Doctors … and the State.. Getting Up in Our Business

Debbie says:

No sooner did we put up Sunday’s blog post about “virgins” being refused transvaginal ultrasounds for unscientific reasons than I came across two other related stories about inappropriate medical decision-making. Since the stories are clearly related, Laurie and I thought we’d share the other two.

Colorado is one of a handful of states with robust abortion coverage statewide, but that isn’t keeping at least two of its Catholic hospitals from taking other measures to control women’s reproductive capacities. Jennifer Brown, writing for the Colorado Sun has the story of Mercy Hospital, part of a hospital chain operated by Centura, which will now only permit a woman to get her tubes tied during a C-section if she has cancer.

“This is a very small number of women, and what an arbitrary exception,” [Dr. ] Kimberly Priebe said.

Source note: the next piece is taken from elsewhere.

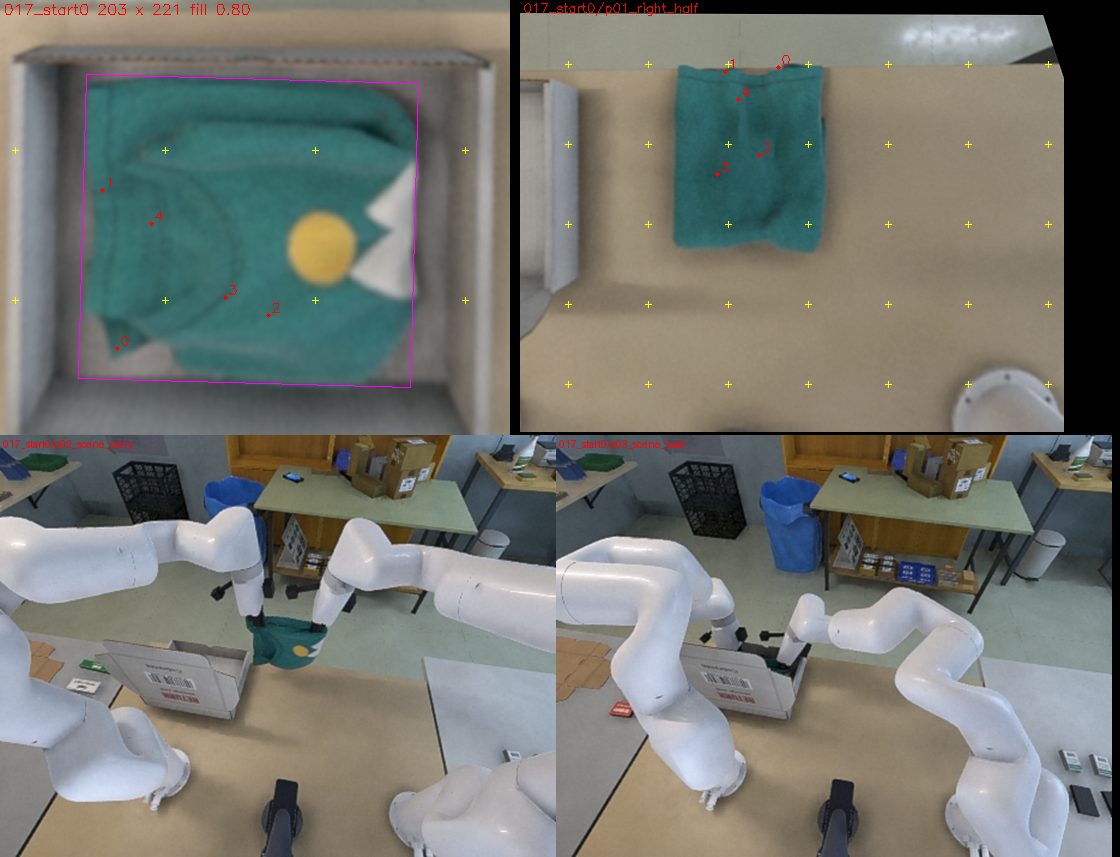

“What about women with hypertension, diabetes, blood clotting disorders, uterine abnormalities, and the many other risk factors that can make pregnancy deadly? It seems the Catholic church does not want a woman dying of cancer but during pregnancy is OK?”

Priebe is an OB-GYN in Durango, a small city where Mercy is the only hospital, so there are few alternatives for women who want their tubes tied during C-section surgery–a quick, easy and inexpensive alternative to a separate surgery.

Side note:  I once worked with a woman who was pregnant with twins. When she told her doctor she wanted her tubes tied, he tried to bully her with “What if one of them doesn’t survive?” She fiercely answered “Tie those tubes even if they’re both dead!” I’ve never forgotten her.

At any rate, this is a completely blatant attempt by a Catholic hospital chain to take over what should be a woman’s choice, and it has the absolute opposite of medical justification. Medically, we have Dr. Priebe’s partial list of other reasons above. And, as Brown notes, St. Anthony Summit Hospital, also in the Centura chain, and the only hospital in all of Summit County, is taking the same position.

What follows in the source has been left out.